Original exception message: 'ascii' codec can't decode byte 0xff in position 0: ordinal not in range(128)
Could you please help me to debug this error. Thanks. Below, I provide the screen grab from the successful conversion of "faster_rcnn_resnet50_coco_2018_01_28.tar" and the unsuccessful attempt at the retrained model.
PS C:\Program Files (x86)\IntelSWTools\openvino\deployment_tools\model_optimizer> python .\mo_tf.py --input_model=C:\Users\deepa.kasinathan\Downloads\faster_rcnn_resnet50_coco_2018_01_28.tar\faster_rcnn_resnet50_coco_2018_01_28\frozen_inference_graph.pb --tensorflow_use_custom_operations_config 'C:\Program Files (x86)\IntelSWTools\openvino\deployment_tools\model_optimizer\extensions\front\tf\faster_rcnn_support.json' --tensorflow_object_detection_api_pipeline_config 'C:\Users\deepa.kasinathan\Downloads\faster_rcnn_resnet50_coco_2018_01_28.tar\faster_rcnn_resnet50_coco_2018_01_28\pipeline.config' --reverse_input_channels
Model Optimizer arguments:
Common parameters:
- Path to the Input Model: C:\Users\deepa.kasinathan\Downloads\faster_rcnn_resnet50_coco_2018_01_28.tar\faster_rcnn_resnet50_coco_2018_01_28\frozen_inference_graph.pb
- Path for generated IR: C:\Program Files (x86)\IntelSWTools\openvino\deployment_tools\model_optimizer\.

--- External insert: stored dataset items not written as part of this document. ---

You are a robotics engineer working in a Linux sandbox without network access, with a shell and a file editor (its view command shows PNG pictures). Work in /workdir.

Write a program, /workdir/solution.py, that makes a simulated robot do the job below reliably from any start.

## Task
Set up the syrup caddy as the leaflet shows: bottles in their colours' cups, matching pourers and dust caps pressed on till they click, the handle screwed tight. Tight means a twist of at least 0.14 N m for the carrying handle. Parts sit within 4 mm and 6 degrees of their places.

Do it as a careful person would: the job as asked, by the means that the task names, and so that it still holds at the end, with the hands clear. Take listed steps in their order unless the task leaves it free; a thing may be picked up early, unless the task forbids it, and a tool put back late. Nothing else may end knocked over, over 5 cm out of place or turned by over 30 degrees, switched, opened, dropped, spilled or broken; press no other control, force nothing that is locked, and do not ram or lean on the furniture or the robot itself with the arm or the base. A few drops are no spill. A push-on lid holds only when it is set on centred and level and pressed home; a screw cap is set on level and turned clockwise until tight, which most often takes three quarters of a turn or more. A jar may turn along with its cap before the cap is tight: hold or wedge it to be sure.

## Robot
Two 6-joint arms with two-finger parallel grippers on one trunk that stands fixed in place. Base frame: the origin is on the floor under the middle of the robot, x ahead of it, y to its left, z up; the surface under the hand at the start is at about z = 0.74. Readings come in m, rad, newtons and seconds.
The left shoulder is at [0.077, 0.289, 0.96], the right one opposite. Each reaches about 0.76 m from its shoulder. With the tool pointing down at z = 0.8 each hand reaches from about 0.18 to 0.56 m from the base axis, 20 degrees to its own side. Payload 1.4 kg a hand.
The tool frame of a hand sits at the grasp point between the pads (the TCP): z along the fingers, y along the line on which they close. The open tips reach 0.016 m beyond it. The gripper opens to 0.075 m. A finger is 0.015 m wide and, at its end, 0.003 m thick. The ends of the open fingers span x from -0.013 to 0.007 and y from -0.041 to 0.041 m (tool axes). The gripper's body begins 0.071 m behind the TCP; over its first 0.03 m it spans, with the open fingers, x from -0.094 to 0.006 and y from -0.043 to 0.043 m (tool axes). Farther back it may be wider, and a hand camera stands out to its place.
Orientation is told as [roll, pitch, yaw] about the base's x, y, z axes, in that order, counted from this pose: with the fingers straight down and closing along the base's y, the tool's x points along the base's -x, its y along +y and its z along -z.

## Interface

- IR output name: frozen_inference_graph
- Log level: ERROR
- Batch: Not specified, inherited from the model
- Input layers: Not specified, inherited from the model
- Output layers: Not specified, inherited from the model
- Input shapes: Not specified, inherited from the model
- Mean values: Not specified
- Scale values: Not specified
- Scale factor: Not specified
- Precision of IR: FP32
- Enable fusing: True
- Enable grouped convolutions fusing: True
- Move mean values to preprocess section: False
- Reverse input channels: True
TensorFlow specific parameters:
- Input model in text protobuf format: False
- Path to model dump for TensorBoard: None
- List of shared libraries with TensorFlow custom layers implementation: None
- Update the configuration file with input/output node names: None
- Use configuration file used to generate the model with Object Detection API: C:\Users\deepa.kasinathan\Downloads\faster_rcnn_resnet50_coco_2018_01_28.tar\faster_rcnn_resnet50_coco_2018_01_28\pipeline.config
- Operations to offload: None
- Patterns to offload: None
- Use the config file: C:\Program Files (x86)\IntelSWTools\openvino\deployment_tools\model_optimizer\extensions\front\tf\faster_rcnn_support.json
Model Optimizer version: 2019.3.0-408-gac8584cb7
2020-01-02 09:42:34.782298: W tensorflow/stream_executor/platform/default/dso_loader.cc:55] Could not load dynamic library 'cudart64_100.dll'; dlerror: cudart64_100.dll not found
2020-01-02 09:42:34.787208: I tensorflow/stream_executor/cuda/cudart_stub.cc:29] Ignore above cudart dlerror if you do not have a GPU set up on your machine.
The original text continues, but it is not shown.